Carpotroche caceresiae

Scientific classification
- Kingdom: Plantae
- Clade: Embryophytes
- Clade: Tracheophytes
- Clade: Angiosperms
- Clade: Eudicots
- Clade: Rosids
- Order: Malpighiales
- Family: Achariaceae
- Genus: Carpotroche
- Species: C. caceresiae
- Binomial name: Carpotroche caceresiae D. Santam (2021)

= Carpotroche caceresiae =

- Authority: D. Santam (2021)

Species of flowering plant

Carpotroche caceresiae is a species of plant in the genus Carpotroche. C. caceresiae has been collected from very wet undisturbed forest on the Caribbean coast of Honduras and Nicaragua, at elevations of up to 600 m although it may exist in other areas of Honduras as well as Guatemala.

C. caceresiae is named in memory of Berta Isabel Cáceres, one of 123 environmental activists assassinated between 2009 and 2016 in retaliation for their opposition to environmental destruction and loss of indigenous land in Honduras.

==Description==
C. caceresiae has winged, usually cauliflorous fruits that can be green, white, orange, red or any combination thereof.

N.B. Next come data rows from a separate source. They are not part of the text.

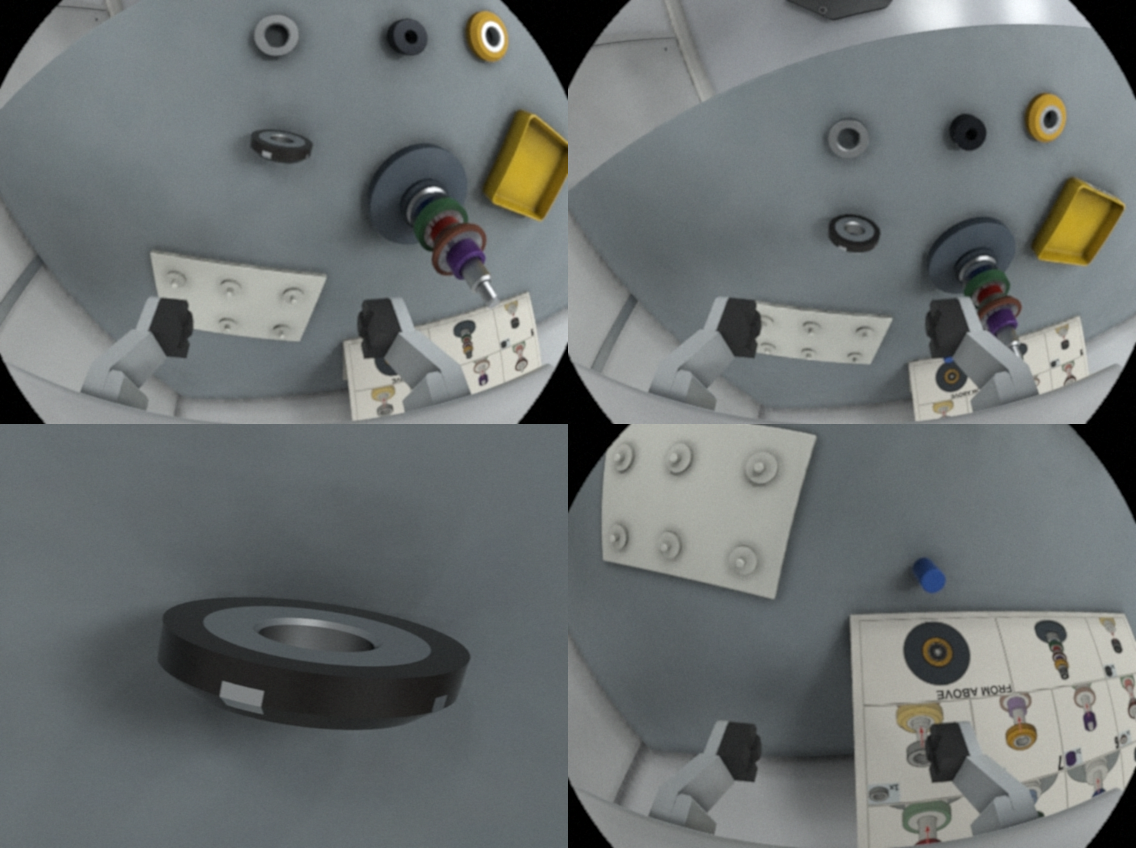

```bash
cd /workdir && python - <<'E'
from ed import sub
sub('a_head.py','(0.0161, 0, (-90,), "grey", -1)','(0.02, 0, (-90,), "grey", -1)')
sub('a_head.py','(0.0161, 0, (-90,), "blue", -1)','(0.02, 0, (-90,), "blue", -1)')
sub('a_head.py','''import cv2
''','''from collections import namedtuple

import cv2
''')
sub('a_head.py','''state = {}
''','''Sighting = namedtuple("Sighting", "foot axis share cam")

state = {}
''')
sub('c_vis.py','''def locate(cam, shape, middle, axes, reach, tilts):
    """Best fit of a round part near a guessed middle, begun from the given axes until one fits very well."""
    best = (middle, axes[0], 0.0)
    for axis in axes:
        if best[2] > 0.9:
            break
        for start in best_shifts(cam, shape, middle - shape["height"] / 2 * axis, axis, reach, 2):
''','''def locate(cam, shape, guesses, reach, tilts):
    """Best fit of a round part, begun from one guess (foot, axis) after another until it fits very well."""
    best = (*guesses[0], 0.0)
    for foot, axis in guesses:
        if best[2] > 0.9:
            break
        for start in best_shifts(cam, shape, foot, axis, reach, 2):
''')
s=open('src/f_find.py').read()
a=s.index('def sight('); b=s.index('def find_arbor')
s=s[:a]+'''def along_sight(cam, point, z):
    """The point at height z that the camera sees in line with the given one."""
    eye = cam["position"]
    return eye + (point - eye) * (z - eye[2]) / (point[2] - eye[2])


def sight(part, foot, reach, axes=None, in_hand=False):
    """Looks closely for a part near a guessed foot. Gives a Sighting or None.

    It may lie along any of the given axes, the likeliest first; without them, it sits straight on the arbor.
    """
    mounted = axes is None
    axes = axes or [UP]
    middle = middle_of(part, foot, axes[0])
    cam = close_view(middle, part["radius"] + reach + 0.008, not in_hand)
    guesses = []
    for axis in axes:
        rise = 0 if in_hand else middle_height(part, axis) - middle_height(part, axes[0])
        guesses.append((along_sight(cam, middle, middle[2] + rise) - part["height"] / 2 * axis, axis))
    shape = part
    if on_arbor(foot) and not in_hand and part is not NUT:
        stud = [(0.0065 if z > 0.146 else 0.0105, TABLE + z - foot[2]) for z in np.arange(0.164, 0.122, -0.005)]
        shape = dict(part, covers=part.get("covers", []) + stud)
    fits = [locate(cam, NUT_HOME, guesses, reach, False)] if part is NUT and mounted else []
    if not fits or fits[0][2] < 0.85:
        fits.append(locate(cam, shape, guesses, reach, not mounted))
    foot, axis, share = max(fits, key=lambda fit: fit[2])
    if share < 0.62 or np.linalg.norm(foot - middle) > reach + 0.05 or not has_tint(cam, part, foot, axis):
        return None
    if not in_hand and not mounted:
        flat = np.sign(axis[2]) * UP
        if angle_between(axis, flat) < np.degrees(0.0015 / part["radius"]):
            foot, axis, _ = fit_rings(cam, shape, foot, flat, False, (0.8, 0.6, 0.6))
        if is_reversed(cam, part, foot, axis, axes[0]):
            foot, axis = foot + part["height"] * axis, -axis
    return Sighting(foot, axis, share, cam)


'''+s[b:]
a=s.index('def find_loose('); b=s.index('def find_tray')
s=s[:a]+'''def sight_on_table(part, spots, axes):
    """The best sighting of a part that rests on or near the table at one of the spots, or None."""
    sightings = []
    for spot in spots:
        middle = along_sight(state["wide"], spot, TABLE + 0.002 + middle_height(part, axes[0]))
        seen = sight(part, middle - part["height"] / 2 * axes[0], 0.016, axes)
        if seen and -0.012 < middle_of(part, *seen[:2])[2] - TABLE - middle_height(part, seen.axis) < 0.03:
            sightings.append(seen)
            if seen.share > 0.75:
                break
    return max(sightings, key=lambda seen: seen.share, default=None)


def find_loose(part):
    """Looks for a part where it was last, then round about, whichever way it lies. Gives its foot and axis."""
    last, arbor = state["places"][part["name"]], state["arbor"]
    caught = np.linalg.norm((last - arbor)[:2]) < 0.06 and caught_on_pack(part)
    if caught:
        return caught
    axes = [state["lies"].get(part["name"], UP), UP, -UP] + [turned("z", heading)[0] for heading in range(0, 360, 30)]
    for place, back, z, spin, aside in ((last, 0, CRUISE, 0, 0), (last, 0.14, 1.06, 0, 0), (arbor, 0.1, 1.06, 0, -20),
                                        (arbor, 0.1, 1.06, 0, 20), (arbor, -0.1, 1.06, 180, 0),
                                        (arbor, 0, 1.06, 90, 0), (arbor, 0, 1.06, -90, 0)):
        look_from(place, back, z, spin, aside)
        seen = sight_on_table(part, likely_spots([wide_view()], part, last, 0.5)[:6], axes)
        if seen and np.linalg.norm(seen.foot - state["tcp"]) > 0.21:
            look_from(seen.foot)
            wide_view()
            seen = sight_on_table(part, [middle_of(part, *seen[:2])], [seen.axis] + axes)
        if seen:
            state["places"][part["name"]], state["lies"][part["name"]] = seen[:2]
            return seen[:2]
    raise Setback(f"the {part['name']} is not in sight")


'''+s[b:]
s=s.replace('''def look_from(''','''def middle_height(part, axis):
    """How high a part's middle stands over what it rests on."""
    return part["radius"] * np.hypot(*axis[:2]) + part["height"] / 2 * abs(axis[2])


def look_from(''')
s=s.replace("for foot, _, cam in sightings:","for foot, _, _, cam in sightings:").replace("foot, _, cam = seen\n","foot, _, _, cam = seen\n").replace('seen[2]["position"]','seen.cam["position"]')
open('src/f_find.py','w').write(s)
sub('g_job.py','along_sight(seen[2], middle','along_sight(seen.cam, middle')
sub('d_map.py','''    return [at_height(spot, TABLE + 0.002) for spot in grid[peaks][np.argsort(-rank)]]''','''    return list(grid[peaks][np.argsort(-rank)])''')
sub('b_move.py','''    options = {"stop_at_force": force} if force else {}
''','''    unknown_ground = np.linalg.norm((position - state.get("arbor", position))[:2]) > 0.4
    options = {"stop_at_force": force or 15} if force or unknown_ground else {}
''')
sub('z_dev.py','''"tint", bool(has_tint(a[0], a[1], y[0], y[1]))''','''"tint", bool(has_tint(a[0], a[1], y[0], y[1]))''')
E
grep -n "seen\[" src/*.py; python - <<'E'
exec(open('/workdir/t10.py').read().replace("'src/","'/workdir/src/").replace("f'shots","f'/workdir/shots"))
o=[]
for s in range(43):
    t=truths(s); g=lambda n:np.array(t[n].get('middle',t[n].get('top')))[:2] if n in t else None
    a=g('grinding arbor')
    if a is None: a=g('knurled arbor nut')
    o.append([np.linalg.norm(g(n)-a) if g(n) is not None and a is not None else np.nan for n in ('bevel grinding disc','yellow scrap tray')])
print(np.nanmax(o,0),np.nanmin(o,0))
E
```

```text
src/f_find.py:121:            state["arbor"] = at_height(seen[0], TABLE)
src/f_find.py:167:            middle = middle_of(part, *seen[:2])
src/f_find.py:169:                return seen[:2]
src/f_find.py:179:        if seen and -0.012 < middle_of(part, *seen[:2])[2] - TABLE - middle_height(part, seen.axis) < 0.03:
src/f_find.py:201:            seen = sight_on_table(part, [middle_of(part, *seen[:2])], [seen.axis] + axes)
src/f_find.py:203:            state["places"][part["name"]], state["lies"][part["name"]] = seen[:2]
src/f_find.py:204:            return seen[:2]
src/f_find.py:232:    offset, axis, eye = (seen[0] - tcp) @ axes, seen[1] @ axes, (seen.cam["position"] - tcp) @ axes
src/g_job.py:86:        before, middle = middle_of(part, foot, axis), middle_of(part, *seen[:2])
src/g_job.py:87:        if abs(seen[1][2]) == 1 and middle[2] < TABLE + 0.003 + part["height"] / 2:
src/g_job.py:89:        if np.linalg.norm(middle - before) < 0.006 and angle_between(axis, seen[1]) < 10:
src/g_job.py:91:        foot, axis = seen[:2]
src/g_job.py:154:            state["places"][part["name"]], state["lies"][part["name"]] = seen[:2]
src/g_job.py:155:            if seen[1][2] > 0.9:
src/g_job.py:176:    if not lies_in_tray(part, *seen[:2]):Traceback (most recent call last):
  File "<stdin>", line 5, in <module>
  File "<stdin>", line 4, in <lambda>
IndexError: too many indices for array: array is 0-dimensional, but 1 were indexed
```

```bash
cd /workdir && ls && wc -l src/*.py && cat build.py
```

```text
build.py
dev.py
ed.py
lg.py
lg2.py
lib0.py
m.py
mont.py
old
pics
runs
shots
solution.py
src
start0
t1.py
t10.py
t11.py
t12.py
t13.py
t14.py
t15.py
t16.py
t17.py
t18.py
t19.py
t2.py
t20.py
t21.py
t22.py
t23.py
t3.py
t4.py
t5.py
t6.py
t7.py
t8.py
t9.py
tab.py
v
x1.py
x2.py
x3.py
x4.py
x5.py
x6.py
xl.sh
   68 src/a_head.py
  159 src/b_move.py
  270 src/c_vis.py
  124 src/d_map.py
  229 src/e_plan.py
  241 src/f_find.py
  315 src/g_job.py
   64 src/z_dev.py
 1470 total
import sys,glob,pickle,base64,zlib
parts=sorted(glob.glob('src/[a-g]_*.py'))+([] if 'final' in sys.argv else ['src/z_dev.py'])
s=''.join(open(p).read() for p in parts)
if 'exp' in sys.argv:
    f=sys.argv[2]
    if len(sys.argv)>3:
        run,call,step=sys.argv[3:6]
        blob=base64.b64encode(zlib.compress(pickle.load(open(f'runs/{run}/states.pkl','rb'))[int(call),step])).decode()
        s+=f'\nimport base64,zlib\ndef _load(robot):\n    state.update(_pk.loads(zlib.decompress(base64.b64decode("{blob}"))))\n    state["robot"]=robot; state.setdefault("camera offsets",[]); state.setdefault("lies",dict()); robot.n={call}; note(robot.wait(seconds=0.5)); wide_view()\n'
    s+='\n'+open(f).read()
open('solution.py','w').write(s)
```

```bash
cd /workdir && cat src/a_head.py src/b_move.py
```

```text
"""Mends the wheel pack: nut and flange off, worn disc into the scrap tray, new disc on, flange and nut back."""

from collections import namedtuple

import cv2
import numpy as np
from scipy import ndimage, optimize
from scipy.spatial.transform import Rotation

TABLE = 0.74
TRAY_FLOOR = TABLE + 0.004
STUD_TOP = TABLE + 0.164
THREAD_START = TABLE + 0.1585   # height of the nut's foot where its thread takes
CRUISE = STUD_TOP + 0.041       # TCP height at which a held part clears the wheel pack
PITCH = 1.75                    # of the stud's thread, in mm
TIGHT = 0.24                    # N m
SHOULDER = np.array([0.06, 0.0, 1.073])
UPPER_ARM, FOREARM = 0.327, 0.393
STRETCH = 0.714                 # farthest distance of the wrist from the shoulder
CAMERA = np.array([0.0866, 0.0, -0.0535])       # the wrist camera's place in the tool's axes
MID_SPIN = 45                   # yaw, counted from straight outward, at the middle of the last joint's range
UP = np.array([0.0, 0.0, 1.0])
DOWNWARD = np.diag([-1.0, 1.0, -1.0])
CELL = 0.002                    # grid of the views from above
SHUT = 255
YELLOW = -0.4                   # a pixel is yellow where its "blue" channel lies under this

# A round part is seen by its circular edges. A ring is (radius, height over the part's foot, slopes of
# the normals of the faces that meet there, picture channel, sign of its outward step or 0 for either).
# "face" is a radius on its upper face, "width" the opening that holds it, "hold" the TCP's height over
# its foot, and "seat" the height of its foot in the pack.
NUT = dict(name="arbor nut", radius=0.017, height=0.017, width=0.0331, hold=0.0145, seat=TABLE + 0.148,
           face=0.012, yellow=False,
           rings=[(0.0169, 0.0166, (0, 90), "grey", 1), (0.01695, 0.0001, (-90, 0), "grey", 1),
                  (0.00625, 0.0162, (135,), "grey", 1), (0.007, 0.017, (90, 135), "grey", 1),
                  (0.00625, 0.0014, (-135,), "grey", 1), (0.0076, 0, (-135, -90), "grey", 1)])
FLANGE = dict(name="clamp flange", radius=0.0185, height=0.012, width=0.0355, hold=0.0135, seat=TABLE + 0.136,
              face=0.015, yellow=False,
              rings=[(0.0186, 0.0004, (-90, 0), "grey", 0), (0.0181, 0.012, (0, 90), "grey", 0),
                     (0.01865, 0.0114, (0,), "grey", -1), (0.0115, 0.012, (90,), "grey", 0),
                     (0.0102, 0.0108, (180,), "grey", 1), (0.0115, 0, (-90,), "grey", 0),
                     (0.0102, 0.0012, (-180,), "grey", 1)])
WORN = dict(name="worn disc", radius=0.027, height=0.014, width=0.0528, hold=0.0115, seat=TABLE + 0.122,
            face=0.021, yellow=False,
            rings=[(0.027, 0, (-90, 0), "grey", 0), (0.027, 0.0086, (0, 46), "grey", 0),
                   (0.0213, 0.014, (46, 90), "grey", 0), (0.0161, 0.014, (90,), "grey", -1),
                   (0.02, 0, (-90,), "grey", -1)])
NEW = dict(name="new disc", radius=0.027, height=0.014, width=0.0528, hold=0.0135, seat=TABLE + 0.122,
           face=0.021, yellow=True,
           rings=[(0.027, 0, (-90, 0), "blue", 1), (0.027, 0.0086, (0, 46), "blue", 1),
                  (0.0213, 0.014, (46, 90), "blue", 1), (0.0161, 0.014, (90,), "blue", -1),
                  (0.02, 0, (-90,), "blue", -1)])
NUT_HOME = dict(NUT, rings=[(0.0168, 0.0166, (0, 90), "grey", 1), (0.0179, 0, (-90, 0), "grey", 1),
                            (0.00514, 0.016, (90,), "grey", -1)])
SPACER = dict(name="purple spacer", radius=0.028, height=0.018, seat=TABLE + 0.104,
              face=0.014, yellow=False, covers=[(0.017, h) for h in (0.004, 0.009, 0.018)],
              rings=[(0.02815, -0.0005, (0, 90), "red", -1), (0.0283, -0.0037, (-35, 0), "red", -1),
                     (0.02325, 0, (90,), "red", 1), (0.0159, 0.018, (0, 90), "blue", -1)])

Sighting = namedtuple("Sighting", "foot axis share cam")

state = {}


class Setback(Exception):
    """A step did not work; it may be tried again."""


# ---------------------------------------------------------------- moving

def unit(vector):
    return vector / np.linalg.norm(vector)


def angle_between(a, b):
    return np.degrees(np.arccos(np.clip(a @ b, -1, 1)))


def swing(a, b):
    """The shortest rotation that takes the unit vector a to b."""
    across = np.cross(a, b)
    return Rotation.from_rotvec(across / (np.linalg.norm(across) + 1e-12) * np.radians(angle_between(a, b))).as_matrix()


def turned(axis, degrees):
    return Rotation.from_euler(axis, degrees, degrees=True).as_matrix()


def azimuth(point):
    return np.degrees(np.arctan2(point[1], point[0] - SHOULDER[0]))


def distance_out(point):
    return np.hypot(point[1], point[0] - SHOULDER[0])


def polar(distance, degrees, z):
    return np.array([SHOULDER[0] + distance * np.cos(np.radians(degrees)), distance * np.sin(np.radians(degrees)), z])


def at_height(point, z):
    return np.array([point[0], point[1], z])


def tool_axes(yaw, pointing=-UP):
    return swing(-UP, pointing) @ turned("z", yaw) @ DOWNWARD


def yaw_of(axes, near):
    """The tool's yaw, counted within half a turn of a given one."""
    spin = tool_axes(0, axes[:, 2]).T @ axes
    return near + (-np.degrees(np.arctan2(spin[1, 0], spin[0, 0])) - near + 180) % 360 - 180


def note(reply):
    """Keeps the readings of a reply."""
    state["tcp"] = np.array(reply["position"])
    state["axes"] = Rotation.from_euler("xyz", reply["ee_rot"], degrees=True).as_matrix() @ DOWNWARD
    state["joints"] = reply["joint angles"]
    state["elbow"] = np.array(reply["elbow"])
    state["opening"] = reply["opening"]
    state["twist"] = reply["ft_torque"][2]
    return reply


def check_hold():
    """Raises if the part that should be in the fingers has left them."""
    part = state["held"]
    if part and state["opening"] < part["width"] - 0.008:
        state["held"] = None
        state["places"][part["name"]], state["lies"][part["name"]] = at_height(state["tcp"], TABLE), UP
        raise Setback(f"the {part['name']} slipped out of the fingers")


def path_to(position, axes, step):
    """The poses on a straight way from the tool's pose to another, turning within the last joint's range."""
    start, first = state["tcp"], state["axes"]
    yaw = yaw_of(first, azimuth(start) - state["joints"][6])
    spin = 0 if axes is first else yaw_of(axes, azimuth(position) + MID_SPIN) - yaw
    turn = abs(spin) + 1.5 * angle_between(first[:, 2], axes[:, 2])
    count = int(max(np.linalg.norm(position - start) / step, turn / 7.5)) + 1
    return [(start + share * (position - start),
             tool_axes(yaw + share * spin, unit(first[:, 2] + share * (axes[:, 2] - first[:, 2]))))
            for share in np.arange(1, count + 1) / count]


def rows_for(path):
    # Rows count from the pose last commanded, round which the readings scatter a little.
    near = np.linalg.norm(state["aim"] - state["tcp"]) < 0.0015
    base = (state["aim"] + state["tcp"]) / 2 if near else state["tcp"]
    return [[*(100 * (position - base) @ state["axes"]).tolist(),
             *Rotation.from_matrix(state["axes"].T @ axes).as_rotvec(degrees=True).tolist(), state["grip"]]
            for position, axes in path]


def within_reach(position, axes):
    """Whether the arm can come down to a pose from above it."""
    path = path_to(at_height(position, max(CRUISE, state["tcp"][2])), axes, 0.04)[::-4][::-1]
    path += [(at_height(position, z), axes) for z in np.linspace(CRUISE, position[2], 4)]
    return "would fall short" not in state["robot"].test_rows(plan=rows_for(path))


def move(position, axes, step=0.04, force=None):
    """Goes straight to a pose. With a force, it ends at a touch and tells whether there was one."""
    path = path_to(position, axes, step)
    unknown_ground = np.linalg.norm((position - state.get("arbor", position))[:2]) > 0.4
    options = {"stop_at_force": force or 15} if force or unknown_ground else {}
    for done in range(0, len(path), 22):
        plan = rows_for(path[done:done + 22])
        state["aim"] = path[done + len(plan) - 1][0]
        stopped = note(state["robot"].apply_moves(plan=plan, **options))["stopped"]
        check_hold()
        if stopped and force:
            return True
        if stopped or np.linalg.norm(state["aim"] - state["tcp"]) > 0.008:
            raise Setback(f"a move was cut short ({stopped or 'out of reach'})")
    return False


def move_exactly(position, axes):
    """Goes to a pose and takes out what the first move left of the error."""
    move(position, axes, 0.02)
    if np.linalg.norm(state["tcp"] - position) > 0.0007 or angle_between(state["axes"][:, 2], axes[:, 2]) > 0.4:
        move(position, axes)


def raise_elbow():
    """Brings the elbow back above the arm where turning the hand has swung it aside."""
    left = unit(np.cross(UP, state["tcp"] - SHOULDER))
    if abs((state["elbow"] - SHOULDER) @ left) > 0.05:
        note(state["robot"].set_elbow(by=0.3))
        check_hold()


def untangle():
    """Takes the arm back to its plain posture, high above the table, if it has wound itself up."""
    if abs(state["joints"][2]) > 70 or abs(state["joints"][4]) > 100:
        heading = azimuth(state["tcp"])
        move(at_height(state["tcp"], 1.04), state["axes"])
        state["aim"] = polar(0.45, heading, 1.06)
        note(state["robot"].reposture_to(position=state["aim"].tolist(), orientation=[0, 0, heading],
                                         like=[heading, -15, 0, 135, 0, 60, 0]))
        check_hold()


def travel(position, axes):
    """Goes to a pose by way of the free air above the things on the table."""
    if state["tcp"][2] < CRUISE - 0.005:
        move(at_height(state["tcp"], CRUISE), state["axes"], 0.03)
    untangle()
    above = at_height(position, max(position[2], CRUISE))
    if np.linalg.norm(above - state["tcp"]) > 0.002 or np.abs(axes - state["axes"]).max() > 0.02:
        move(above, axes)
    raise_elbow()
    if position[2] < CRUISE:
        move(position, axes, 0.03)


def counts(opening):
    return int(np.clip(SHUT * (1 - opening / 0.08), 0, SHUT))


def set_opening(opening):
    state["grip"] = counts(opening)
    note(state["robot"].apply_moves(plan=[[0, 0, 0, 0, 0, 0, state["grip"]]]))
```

Diagnostic morphological characters for C. caceresiae stipulate leaves that lack translucent dots or lines and that are usually clustered towards branch tips; petiole including pulvinus at both ends; odoriferous, unisexual, polygamomonoecious or -dioecious flowers with more petals than sepals; numerous stamens, pubescent filaments; a pistil with 4–8 (–10) capitate or lacerated stylodes, and late dehiscent capsular fruits with smooth, vertical or winged ridges.

C. caceresiae is considered a shrub or small tree with smooth brown-gray bark. Leaves are spirally arranged. Young branches are pubescent with brown trichomes . Leaf margins are usually serrate, base cuneate, and apex acuminate. The plant includes staminate flowers that are white when fresh as well as hermaphrodite flowers that are also white. C. caceresiae also bears fruit that is longitudinally winged, yellowish, cream or lime green when fresh. The fresh pulp is orange. The testa of the plant is yellowish to cream when dry.

==Habitat==
C. caceresiae grows in very wet, undisturbed forests on the Caribbean coast of Honduras and Nicaragua from elevations of up to 600 m.